Boatman gets 20 years for raping passenger

Vickram Persaud
Vickram Persaud

Forty-one-year-old boatman, Vickram Persaud was yesterday sentenced to 20 years behind bars for the 2009 rape of a young woman whom he took to a location other than where she had paid him to be taken.

Earlier this month a jury had convicted the boat captain of sexually penetrating the woman without her consent, but his sentencing had been deferred for a probation report and victim impact statement.

At the hearing yesterday afternoon, the court heard of the effect the assault continues to have on the complainant who, through her court-support officer, spoke of constantly being plagued by depression.

Senior Social Worker, Ranesha Garnett-Calendar, who read the complainant’s impact statement, said that the complainant’s trust has been fractured because of what Persaud has done to her, to the extent that she finds it difficult to trust other persons as well.

The court heard from Garnett-Calendar that the young woman still suffers from flashbacks which petrifies and makes her feel unsafe.

The statement detailed, too, that though the perpetrator had been found guilty, the complainant still feels afraid of him because of being constantly bombarded by his family who had been in the habit of calling and threatening her, and offering payment for her to discontinue the matter.

She has, however, indicated that there has been some relief knowing that Persaud will no longer be walking the streets freely; though she is said to have noted that no prison sentence could provide solace for the psychological scars with which she has to live for the rest of her life.

Now in a consensual relationship, the mother of two, the court heard, is often haunted by thoughts of her children being abused as well.

Meanwhile, from the probation report read by Probation and Social Services Officer Zola Cameron-Lubin, the court heard that  Persaud is still vehemently denying the charge and professing his innocence, despite the verdict of his peers.

Prior to imposing sentence, Justice Brassington Reynolds had said that Persaud’s lack of remorse and disregard for the jury’s verdict were doing him no good for the Court’s consideration of leniency.

In Cameron-Lubin’s report, she said that members of the community had described the offender as respectful and expressed shocked at the charge levelled against him.

Describing the offence as despicable and a scourge in the Guyanese society—with some males having scant regard for the dignity of the bodies of women and girls—Justice Reynolds said that the Court must send a strong message of deterrence.

The judge said he initially wanted to impose a sentence of life imprisonment, but owing to defence attorney Nirvan Singh’s plea in mitigation that his client had no previous brushes with the law, and the probation officer’s report of the challenging childhood Persaud had, he considered 20 years to be appropriate instead.

The judge, however, made it clear that no credit would be given for what he called the “barbaric” act committed on the complainant by the offender.

Justice Reynolds said that the Court needed to “set its face against” such conduct which affronts the values, laws and norms of society so that potential offenders are deterred.

The judge noted that for 12 years Persaud had enjoyed his liberty, all while the complainant had to endure the trauma and still has to.

Following the sentencing, Persaud who described himself as well-respected in his community, asked the judge to address the court during which he continued professing his innocence, calling the conviction “meritless.”

He said that the conviction has been the worst challenge he has ever had to deal with even as he begged for mercy.

While the judge give him a listening ear, Justice Reynolds made it clear to Persaud that the Court had already passed its sentence and that his address would have no weight.

The prosecution’s case had been that the complainant was travelling in a boat piloted by Persaud when she observed that he had diverted and was going in a direction, other than where her destination should have been.

The court had heard that the young woman began protesting and screaming, but against her will, the accused took her to an unknown creek location which she described as “bushy” and “muddy.”

Prosecutor Sarah Martin who led the state’s case had noted that the accused dragged the young woman atop a hill location.

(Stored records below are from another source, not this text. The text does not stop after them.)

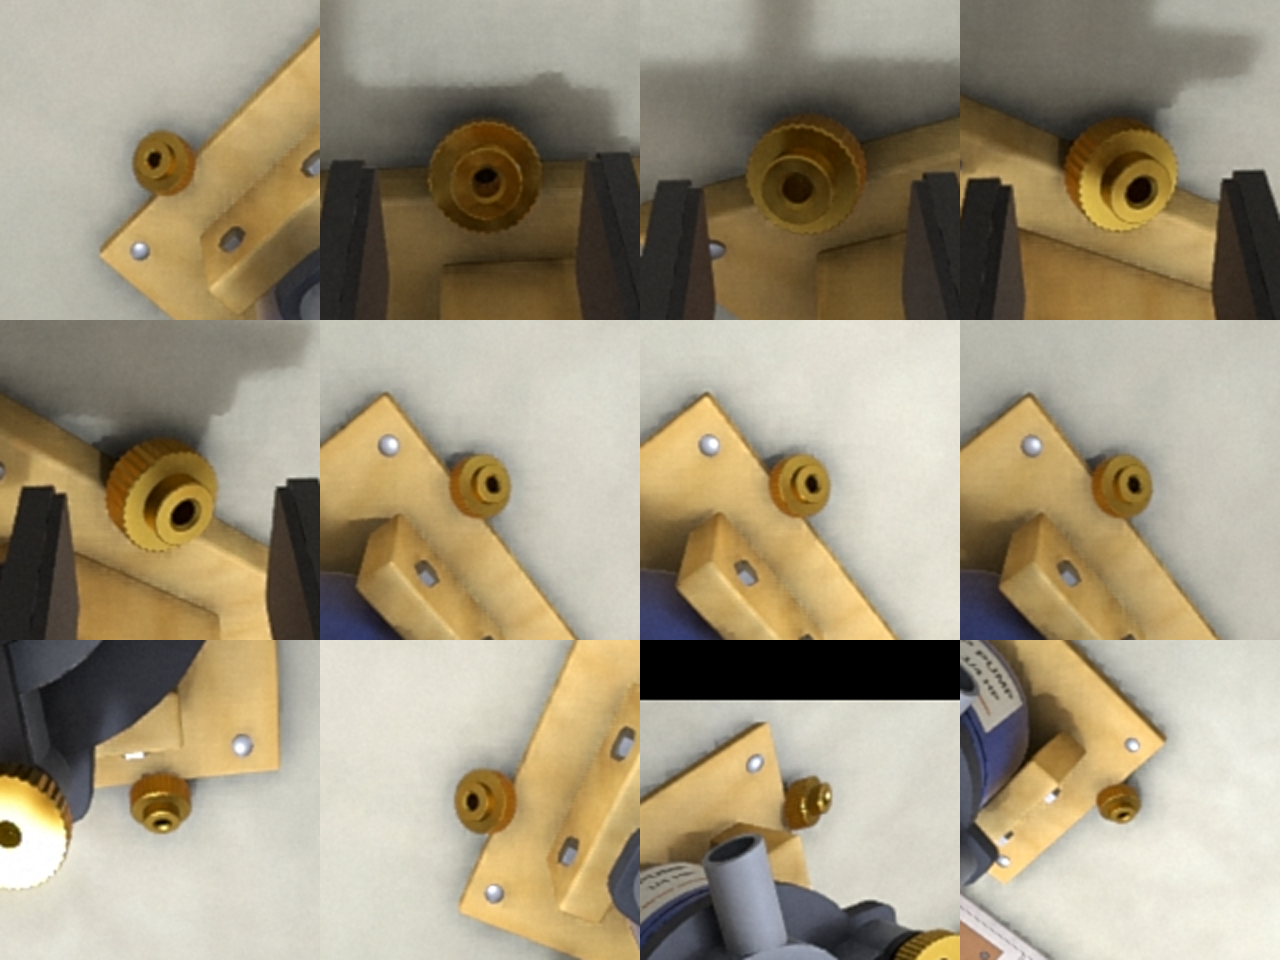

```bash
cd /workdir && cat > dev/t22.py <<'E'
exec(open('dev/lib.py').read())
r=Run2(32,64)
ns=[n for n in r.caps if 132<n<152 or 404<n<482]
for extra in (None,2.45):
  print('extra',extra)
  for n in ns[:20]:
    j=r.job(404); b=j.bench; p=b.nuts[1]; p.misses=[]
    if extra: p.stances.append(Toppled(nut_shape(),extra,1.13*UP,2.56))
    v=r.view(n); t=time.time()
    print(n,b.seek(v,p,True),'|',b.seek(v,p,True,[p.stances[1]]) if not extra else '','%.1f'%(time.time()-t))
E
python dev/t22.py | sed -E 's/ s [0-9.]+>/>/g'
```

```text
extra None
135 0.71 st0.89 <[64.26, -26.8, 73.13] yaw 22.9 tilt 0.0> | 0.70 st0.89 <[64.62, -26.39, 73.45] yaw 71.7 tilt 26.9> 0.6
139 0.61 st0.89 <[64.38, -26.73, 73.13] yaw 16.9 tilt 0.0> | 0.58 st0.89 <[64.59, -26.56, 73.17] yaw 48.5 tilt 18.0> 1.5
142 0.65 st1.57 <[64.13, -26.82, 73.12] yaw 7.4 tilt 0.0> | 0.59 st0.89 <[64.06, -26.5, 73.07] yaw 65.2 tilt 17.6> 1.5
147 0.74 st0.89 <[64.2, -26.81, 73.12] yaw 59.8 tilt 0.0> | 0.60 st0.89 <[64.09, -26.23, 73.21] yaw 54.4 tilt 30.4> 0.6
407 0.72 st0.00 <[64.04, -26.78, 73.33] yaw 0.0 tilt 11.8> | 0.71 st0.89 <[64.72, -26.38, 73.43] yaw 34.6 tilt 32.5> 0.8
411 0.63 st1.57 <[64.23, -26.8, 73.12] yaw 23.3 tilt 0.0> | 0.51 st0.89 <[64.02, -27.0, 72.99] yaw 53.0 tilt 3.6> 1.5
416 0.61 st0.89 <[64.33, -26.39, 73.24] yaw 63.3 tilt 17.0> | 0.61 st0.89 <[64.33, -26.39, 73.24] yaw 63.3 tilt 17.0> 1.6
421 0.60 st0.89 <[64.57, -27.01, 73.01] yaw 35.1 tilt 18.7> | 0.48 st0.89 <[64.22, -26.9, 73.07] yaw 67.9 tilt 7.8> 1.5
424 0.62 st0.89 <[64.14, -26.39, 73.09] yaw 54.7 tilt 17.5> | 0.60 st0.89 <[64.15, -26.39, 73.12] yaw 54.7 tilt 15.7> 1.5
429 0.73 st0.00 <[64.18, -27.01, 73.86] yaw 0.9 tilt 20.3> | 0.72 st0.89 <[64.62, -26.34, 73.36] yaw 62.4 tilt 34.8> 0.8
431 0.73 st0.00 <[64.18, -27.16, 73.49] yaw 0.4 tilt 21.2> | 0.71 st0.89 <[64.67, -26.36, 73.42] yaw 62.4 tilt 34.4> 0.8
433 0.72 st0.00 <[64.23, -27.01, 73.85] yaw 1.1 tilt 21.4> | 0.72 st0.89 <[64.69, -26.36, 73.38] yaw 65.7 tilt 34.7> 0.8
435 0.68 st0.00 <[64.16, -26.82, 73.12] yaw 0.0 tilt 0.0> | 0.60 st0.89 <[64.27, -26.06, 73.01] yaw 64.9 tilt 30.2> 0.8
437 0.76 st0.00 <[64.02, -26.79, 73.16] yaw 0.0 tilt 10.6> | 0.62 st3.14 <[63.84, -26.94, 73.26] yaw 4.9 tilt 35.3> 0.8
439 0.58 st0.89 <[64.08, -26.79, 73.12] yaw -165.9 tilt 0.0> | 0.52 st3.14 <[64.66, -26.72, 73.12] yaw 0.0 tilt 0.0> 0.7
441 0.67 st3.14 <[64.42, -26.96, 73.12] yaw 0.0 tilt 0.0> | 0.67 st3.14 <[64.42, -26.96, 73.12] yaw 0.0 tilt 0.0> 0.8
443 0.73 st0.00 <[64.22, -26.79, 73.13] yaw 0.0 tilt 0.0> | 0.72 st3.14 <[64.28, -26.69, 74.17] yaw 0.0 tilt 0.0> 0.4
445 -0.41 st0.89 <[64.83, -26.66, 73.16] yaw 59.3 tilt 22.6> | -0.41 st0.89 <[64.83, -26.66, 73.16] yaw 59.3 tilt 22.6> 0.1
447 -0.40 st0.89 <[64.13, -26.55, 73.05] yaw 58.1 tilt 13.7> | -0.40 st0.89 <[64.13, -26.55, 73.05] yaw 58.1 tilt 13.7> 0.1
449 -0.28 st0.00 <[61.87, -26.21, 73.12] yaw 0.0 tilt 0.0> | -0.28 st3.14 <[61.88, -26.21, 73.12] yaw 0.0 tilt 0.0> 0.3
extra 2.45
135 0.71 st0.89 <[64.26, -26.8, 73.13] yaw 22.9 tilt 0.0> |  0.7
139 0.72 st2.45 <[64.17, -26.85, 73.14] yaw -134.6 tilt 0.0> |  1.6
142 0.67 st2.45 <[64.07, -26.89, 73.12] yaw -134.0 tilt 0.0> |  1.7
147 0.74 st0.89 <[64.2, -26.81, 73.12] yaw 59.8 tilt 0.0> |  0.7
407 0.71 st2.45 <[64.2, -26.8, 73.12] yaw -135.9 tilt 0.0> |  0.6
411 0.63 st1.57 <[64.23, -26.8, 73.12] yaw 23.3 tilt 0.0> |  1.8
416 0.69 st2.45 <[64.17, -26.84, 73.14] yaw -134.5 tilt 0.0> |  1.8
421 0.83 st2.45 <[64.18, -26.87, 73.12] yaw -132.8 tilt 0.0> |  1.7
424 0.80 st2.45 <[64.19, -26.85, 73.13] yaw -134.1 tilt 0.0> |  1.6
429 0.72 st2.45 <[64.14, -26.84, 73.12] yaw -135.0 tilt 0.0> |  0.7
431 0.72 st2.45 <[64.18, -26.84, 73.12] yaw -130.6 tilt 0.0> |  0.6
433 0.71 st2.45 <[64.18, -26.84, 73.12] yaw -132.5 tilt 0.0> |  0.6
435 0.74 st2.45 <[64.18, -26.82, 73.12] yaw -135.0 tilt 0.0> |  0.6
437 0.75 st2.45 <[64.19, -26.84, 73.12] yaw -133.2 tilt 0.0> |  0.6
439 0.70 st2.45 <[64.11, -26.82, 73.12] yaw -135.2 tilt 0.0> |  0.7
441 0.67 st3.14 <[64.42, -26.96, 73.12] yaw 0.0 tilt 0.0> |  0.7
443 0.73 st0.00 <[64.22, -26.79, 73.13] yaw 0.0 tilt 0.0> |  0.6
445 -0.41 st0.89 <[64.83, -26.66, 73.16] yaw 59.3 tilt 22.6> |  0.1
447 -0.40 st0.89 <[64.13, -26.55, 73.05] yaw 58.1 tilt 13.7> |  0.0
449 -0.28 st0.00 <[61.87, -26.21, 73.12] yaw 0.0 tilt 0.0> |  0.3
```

The young woman had told the court during the trial that she tried to loosen the man’s grip, but he threatened to strangle her if she did not stop crying and shouting.

She started to cry and beg for him to not do her anything, the court had been told, but that he instead started to fight with her to take off her clothes.

The prosecutor had detailed that the accused eventually pushed the young woman on the ground while she tried fighting to push him off of her. She said that she held on to her pants so that he could not take it off but he eventually succeeded.

It was at this point the young woman said that her attacker succeeded in sexually penetrating her without her consent. 

The trial proceedings were held in-camera at the Sexual Offences Court of the High Court in Georgetown.